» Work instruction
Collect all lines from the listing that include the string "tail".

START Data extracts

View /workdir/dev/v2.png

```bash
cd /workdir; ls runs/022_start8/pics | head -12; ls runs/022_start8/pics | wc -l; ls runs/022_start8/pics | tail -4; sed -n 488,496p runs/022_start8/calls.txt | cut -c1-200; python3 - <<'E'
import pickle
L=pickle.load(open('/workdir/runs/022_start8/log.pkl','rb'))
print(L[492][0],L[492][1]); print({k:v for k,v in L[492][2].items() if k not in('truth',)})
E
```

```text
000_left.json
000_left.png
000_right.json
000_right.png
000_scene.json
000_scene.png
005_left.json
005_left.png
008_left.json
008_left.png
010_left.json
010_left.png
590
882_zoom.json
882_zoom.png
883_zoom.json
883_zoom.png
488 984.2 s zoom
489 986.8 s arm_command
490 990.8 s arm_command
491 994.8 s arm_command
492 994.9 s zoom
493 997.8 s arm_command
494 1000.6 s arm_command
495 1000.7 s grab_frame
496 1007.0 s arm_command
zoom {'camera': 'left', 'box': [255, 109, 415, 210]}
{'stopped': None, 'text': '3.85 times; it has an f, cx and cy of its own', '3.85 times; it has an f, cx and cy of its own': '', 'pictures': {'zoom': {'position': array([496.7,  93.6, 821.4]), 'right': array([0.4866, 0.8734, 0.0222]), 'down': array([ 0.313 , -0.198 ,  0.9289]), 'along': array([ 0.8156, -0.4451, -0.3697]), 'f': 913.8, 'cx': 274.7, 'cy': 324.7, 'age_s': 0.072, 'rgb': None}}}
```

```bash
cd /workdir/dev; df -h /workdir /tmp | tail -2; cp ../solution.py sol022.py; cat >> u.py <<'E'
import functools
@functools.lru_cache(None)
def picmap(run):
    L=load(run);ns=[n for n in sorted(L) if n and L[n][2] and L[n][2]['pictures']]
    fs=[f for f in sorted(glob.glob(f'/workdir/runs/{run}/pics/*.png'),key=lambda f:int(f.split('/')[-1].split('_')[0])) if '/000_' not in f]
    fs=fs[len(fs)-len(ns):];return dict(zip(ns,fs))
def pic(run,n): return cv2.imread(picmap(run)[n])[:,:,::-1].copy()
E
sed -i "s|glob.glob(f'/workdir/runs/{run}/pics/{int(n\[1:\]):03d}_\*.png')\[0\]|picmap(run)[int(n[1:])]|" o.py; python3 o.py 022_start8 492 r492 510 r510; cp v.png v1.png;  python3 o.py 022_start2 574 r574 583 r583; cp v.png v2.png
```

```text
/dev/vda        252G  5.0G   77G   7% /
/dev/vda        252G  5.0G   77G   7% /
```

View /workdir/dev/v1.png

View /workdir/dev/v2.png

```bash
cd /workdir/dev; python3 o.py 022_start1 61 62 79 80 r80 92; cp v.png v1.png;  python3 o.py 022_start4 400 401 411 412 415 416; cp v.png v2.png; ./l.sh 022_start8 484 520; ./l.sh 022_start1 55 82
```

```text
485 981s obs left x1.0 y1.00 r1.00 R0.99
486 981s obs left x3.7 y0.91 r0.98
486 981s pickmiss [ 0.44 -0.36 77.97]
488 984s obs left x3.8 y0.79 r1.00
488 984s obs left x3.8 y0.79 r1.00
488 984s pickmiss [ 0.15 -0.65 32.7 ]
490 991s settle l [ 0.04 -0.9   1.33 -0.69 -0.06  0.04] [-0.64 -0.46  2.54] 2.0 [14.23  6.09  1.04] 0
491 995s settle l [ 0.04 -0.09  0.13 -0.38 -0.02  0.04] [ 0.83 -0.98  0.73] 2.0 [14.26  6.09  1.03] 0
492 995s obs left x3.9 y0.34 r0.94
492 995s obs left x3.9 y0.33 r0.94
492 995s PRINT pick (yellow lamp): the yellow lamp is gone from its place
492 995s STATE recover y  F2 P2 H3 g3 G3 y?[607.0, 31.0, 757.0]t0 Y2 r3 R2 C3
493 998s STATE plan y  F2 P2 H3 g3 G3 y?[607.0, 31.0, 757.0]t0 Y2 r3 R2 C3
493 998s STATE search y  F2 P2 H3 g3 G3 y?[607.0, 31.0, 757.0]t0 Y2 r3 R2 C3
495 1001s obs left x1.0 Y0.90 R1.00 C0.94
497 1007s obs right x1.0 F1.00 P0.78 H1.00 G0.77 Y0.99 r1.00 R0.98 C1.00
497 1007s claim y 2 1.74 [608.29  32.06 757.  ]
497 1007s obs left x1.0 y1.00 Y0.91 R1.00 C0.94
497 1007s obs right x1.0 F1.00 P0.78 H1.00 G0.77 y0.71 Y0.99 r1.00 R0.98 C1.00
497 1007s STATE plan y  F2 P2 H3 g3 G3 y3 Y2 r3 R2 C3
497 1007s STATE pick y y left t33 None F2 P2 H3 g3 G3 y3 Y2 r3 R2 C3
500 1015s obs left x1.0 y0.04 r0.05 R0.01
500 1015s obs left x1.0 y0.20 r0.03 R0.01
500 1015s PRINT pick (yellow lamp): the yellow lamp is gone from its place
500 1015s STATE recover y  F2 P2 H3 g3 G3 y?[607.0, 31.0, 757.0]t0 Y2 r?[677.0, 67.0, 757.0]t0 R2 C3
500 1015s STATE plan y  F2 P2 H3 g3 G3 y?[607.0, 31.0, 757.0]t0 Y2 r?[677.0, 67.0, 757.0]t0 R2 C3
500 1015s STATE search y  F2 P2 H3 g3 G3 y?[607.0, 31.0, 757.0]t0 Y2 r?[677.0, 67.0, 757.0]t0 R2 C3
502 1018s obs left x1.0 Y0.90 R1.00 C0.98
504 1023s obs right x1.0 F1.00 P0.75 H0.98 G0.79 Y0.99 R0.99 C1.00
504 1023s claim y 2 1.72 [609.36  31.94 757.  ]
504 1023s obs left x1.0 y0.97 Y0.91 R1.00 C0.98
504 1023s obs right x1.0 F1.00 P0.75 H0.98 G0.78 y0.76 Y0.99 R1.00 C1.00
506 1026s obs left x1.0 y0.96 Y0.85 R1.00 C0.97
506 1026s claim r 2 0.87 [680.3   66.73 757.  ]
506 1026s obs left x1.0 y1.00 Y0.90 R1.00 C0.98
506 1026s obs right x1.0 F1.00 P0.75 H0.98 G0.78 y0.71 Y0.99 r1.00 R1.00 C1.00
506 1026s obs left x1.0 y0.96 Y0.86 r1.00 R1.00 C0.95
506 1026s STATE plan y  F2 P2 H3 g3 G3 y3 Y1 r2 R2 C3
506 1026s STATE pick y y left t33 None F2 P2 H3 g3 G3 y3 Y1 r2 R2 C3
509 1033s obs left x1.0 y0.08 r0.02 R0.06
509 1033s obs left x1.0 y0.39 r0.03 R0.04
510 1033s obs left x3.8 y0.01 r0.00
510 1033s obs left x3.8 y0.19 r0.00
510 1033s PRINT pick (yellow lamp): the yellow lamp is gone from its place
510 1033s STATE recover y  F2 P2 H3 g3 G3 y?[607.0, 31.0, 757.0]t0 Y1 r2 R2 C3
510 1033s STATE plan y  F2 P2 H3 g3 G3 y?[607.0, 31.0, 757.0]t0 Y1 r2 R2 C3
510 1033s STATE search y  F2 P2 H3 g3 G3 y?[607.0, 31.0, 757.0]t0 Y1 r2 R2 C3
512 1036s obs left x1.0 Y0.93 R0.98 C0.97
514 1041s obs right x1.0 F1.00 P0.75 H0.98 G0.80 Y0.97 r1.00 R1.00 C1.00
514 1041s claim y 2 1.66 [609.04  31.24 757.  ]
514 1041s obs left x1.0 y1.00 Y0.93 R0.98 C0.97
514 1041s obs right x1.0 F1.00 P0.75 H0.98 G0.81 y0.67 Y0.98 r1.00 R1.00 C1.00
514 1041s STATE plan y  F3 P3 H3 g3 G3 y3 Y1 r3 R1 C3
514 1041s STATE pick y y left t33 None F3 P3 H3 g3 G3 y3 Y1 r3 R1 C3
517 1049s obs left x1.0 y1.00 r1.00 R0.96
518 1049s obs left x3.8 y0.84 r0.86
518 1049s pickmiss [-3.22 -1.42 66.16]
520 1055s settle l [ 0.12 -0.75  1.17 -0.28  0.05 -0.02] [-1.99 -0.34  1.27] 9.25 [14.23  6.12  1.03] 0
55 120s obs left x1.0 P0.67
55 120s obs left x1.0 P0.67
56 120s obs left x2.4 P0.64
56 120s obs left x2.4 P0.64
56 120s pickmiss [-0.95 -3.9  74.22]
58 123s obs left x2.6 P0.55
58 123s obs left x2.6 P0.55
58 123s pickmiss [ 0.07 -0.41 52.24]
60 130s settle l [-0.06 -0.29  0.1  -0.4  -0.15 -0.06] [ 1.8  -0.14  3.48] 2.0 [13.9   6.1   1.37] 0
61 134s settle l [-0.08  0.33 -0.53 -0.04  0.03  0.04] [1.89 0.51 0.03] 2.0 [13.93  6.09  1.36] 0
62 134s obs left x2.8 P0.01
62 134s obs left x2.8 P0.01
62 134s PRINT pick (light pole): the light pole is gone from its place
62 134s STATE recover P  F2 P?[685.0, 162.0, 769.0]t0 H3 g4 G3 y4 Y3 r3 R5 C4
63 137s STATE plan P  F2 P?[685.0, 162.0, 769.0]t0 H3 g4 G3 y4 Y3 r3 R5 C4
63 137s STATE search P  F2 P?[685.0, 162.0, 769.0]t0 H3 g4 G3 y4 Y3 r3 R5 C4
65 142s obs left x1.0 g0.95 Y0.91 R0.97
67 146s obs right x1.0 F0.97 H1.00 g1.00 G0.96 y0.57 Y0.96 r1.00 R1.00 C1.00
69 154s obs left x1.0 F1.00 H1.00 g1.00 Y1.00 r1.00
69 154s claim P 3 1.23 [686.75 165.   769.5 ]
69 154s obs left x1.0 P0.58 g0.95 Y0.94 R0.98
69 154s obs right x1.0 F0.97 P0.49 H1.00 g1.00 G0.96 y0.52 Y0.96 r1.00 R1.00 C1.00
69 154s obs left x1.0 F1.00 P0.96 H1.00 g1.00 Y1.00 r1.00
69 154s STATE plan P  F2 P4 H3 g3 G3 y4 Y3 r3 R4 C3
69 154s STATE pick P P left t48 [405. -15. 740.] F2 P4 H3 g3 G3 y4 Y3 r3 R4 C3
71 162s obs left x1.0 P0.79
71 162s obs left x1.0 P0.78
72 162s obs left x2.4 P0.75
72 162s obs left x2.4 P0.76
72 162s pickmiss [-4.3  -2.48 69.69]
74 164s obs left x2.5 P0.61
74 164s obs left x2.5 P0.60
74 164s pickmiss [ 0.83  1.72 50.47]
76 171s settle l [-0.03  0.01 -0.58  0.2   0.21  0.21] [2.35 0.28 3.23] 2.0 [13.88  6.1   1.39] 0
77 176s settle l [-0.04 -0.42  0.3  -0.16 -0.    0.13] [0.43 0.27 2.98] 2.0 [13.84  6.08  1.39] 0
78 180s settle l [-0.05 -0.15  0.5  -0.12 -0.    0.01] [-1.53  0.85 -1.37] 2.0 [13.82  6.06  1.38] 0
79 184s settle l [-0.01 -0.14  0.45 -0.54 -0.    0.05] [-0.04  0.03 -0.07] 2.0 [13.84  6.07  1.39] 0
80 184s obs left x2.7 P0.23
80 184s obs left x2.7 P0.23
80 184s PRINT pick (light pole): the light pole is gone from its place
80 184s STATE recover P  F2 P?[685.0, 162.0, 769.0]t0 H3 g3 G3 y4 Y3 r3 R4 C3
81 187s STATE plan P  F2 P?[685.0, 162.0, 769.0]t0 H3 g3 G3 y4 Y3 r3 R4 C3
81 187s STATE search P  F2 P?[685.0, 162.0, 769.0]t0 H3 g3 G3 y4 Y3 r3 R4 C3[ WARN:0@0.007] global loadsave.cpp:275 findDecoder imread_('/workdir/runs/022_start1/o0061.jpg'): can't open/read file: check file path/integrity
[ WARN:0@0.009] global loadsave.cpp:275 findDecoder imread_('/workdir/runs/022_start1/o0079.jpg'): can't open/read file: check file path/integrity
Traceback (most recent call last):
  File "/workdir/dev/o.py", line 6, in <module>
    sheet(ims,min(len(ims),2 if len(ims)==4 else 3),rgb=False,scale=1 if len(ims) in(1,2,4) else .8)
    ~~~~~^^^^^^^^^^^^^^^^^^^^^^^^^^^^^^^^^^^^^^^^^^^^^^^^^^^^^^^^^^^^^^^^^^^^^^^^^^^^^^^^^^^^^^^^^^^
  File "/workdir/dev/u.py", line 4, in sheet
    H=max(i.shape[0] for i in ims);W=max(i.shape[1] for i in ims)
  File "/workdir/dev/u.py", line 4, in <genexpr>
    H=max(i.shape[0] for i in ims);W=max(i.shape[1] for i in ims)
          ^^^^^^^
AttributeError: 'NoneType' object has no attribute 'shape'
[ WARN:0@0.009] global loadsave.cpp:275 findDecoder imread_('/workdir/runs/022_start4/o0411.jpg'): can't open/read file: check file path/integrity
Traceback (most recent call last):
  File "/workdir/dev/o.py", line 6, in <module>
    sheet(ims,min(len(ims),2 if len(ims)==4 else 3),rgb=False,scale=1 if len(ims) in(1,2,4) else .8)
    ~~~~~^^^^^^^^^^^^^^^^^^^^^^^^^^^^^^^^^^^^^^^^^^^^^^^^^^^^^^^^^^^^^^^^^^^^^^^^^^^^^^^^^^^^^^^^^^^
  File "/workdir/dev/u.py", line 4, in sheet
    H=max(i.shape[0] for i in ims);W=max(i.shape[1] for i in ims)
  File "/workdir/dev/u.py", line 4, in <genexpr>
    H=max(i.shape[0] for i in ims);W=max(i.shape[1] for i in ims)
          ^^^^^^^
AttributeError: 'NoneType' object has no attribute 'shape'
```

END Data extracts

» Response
cd /workdir; ls runs/022_start8/pics | head -12; ls runs/022_start8/pics | wc -l; ls runs/022_start8/pics | tail -4; sed -n 488,496p runs/022_start8/calls.txt | cut -c1-200; python3 - <<'E'
cd /workdir/dev; df -h /workdir /tmp | tail -2; cp ../solution.py sol022.py; cat >> u.py <<'E'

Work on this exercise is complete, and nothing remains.